Despite the reports, Trump said he himself does not put much stock in the idea of alien visitors.
"I think it's probably - I want them to think whatever they think," Trump told George Stephanopoulos. "They do say, and I've seen, and I've read, and I've heard, and I did have one very brief meeting on it. But people are saying they're seeing UFOs."
"Do I believe it? Not particular," the president added.
Trump was asked if he thought he would know if there was extraterrestrial life. He said he thought "my great pilots would know. Our great pilots would know."
"They see things a little bit different from the past," Trump added. "So we're going to see. We're watching, and you'll be the first to know."
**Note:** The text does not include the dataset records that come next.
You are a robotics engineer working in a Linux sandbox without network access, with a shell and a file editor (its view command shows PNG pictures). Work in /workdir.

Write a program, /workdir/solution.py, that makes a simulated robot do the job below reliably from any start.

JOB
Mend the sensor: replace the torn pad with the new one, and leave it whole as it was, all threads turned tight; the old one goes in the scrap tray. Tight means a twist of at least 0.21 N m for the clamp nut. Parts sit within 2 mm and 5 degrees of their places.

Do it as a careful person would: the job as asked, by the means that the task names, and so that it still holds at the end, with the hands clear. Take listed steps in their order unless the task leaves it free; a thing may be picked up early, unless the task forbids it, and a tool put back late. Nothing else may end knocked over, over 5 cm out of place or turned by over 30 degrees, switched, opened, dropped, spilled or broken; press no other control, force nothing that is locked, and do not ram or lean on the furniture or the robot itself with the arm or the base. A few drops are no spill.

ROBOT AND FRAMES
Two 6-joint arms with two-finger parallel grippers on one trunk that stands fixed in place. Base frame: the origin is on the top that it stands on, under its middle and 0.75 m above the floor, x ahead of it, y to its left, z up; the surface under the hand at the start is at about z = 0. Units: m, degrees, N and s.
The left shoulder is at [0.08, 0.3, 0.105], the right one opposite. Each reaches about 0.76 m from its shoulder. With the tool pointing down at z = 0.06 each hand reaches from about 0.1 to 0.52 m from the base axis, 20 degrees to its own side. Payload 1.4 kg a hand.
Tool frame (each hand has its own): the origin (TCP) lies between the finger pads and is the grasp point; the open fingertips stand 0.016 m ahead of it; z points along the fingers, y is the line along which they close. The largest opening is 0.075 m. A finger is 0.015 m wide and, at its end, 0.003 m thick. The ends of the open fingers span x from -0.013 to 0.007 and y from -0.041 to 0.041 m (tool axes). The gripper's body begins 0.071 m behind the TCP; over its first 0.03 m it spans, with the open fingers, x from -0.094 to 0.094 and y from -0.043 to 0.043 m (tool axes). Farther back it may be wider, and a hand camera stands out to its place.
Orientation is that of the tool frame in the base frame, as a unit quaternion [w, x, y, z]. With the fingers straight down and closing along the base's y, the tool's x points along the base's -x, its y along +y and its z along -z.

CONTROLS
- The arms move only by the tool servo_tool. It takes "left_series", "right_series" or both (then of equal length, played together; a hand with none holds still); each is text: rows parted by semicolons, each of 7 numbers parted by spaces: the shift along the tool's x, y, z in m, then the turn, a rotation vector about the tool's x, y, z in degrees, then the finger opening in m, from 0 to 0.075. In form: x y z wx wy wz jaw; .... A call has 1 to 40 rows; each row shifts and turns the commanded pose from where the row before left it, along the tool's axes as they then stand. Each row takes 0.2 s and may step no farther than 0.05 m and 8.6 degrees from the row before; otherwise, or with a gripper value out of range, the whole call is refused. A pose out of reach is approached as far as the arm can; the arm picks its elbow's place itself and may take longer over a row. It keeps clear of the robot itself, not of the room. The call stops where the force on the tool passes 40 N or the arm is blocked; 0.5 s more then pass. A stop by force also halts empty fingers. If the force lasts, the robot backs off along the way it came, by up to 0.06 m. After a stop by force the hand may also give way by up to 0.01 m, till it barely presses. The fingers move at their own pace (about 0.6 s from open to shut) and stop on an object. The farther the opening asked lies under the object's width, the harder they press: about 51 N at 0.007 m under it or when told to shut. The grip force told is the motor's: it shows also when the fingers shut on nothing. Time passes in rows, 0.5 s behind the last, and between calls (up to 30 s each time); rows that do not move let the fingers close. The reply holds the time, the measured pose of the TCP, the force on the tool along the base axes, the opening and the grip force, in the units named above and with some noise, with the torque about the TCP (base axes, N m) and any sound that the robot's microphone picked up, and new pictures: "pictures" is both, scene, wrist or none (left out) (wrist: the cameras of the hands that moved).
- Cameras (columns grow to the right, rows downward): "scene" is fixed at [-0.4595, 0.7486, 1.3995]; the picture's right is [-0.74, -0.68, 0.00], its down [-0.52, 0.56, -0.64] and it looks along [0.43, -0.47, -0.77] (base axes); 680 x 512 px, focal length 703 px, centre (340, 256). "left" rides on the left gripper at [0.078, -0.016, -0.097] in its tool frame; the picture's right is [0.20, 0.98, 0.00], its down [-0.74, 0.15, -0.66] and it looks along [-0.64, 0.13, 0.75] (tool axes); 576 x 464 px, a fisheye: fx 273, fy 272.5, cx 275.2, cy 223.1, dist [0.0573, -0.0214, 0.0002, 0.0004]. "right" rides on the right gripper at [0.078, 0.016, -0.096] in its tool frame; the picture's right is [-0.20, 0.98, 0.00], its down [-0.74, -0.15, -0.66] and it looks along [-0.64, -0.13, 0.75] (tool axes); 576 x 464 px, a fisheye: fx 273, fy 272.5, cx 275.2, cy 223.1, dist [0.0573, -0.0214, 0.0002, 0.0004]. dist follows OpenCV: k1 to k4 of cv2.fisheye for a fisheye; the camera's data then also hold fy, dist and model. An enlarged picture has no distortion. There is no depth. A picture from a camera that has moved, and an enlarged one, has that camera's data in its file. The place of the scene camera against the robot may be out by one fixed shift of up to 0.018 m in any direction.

'These things would be out there all day'
Interest in possible unidentified flying objects - a term for anything in the air that can't be explained - has flared in recent weeks, after the Navy said it was drafting new guidelines for personnel to report encounters with them.
"There have been a number of reports of unauthorized and/or unidentified aircraft entering various military-controlled ranges and designated air space in recent years," the Navy told Politico, which first reported the change.
The Navy added that it investigates each incident out of safety and security concerns and that it was "updating and formalizing the process" by which those incidents are reported and analyzed.
A recent New York Times report also detailed several such encounters between summer 2014 and spring 2015, when Navy pilots flying over the East Coast reported seeing objects traveling at high speeds and high altitudes but without visible engine or infrared exhaust.
"These things would be out there all day," said Lt. Ryan Graves, an F/A-18 Super Hornet pilot who reported his sightings to the Pentagon and Congress.
"Keeping an aircraft in the air requires a significant amount of energy. With the speeds we observed, 12 hours in the air is 11 hours longer than we'd expect," Graves, who has been in the Navy for 10 years, told The Times.
The reports and policy changes don't indicate that the military is coming around to the idea that extraterrestrial craft are visiting earth, according to Iain Boyd, a professor of aerospace engineering at the University of Michigan and scientific adviser to the Air Force.
"Humans' misinterpretation of observations of natural phenomena are as old as time," Boyd wrote in May, adding that he thought the Pentagon was likely looking to improve its identification process to avoid confusion as more sophisticated systems, like autonomous aircraft, enter service.
"Until humans understand UFOs better, we won't be able to teach computers about them," Boyd wrote.
But the recent developments are likely seen as vindication by two high-profile people: Harry Reid, a Nevada Democrat and former Senate majority leader who pushed to fund a shadowy Defense Department program that investigated UFO sightings, and Tom DeLonge, a former Blink-182 guitarist who founded an organization to prove aliens exist.